This article describes methods to induce and evaluate levodopa-induced dyskinesias in a rat model of Parkinson's disease. The protocol offers detailed information regarding the intensity and frequency of a range of dyskinetic behaviors, both dystonic and hyperkinetic, providing a reliable tool to test treatments targeting this unmet medical need.

Abstract

Levodopa (L-DOPA) remains the gold-standard therapy used to treat Parkinson's disease (PD) motor symptoms. However, unwanted involuntary movements known as L-DOPA-induced dyskinesias (LIDs) develop with prolonged use of this dopamine precursor. It is estimated that the incidence of LIDs escalates to approximately 90% of individuals with PD within 10–15 years of treatment. Understanding the mechanisms of this malady and developing both novel and effective anti-dyskinesia treatments requires consistent and accurate modeling for pre-clinical testing of therapeutic interventions. A detailed method for reliable induction and comprehensive rating of LIDs following 6-OHDA-induced nigral lesioning in a rat model of PD is presented here. Dependable LID assessment in rats provides a powerful tool that can be readily utilized across laboratories to test emerging therapies focused on reducing or eliminating this common treatment-induced burden for individuals with PD.

Introduction

Although it has been more than 50 years since levodopa (L-DOPA) was first introduced as a treatment for individuals with PD1,2, it remarkably remains the most effective therapy for parkinsonian motor symptoms. The clinical motor symptoms associated with PD stem from the loss of dopamine (DA) neurons in the substantia nigra (SN) pars compacta, resulting in the dramatic decrease in available dopamine in the striatum. L-DOPA effectively restores striatal DA levels, resulting in motor benefit early in the disease3,4. Inopportunely, with long-term treatment, most individuals with PD will develop L-DOPA induced dyskinesias (LID), including chorea, dystonia, and athetosis, which often significantly impact activities of daily living5,6,7.

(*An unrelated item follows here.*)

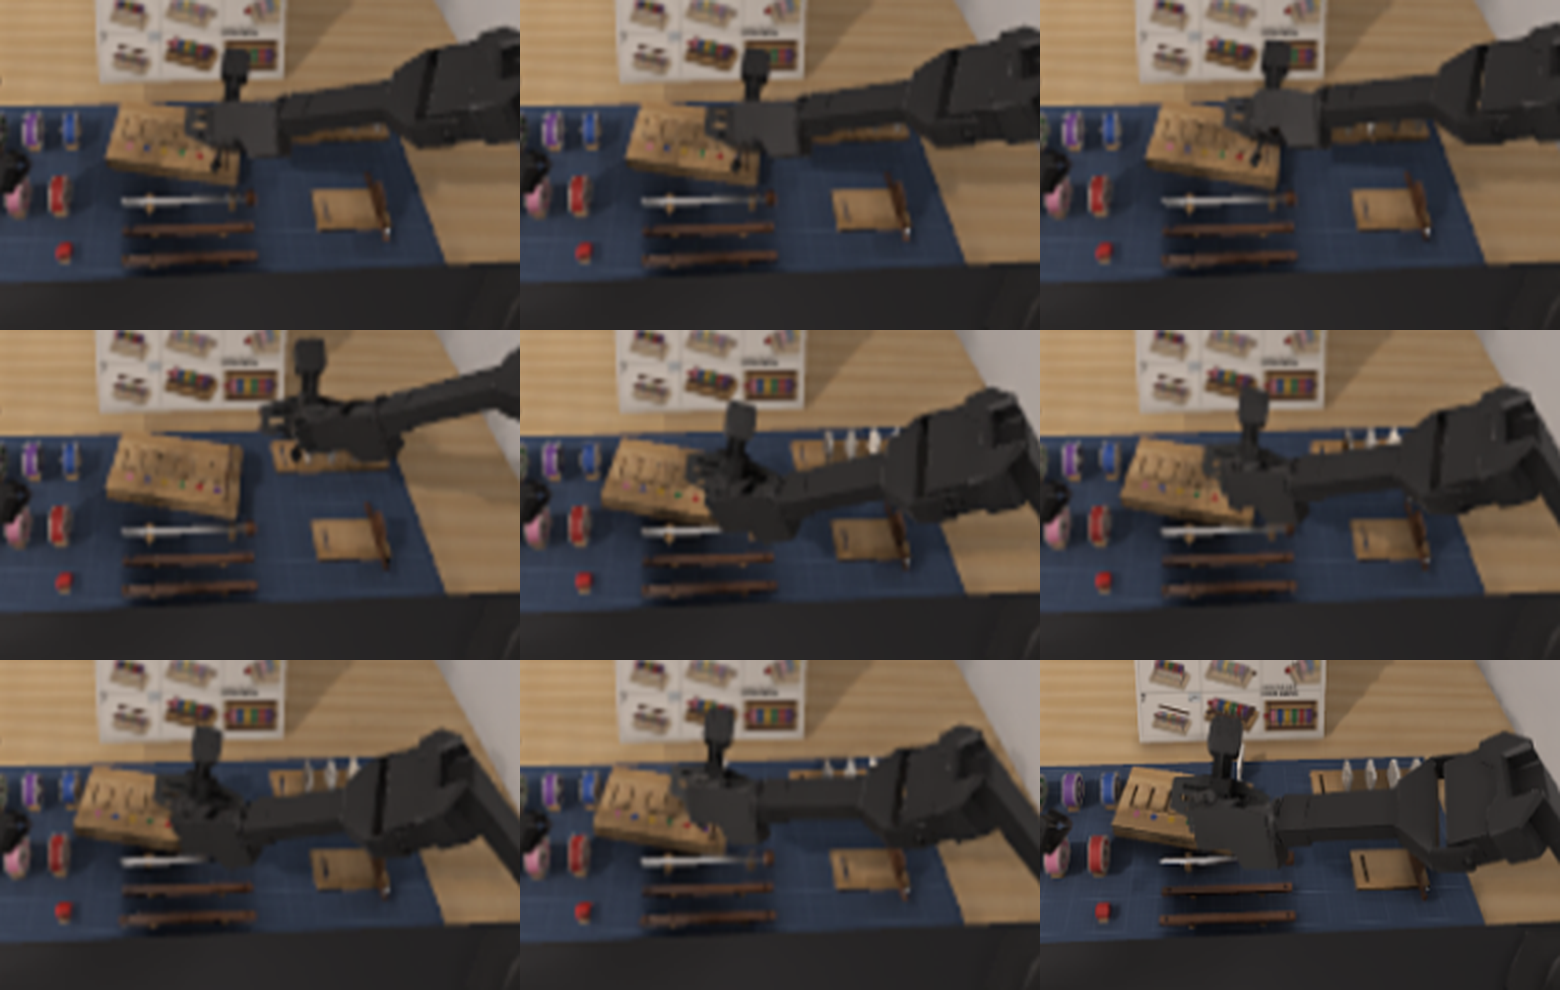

While several behavioral models of LID in rodents exist, differences in modeling and behavioral assessment of LIDs have called into question the reproducibility of results between labs as well as the reliability of these experimental tools for pre-clinical PD research. Developed in association with a clinical movement disorder specialist8, the current protocol is a straightforward method for LID induction and rating and is appropriate for use in a rat model of PD utilizing 6-hydroxydopamine (6-OHDA)-induced unilateral nigral lesioning9,10. The LID rating scale provided here includes scoring for both the intensity and frequency of dyskinetic behavior in various individual body parts. Pertinent information regarding workflow optimization of experiments and the appropriate care and handling of parkinsonian and dyskinetic animals is also provided.

Protocol

The animals presented here were maintained and handled in compliance with the institutional guidelines. All animal procedures were approved by the Michigan State University Institutional Animal Care and Use Committee (IACUC) in compliance with federal and state regulations.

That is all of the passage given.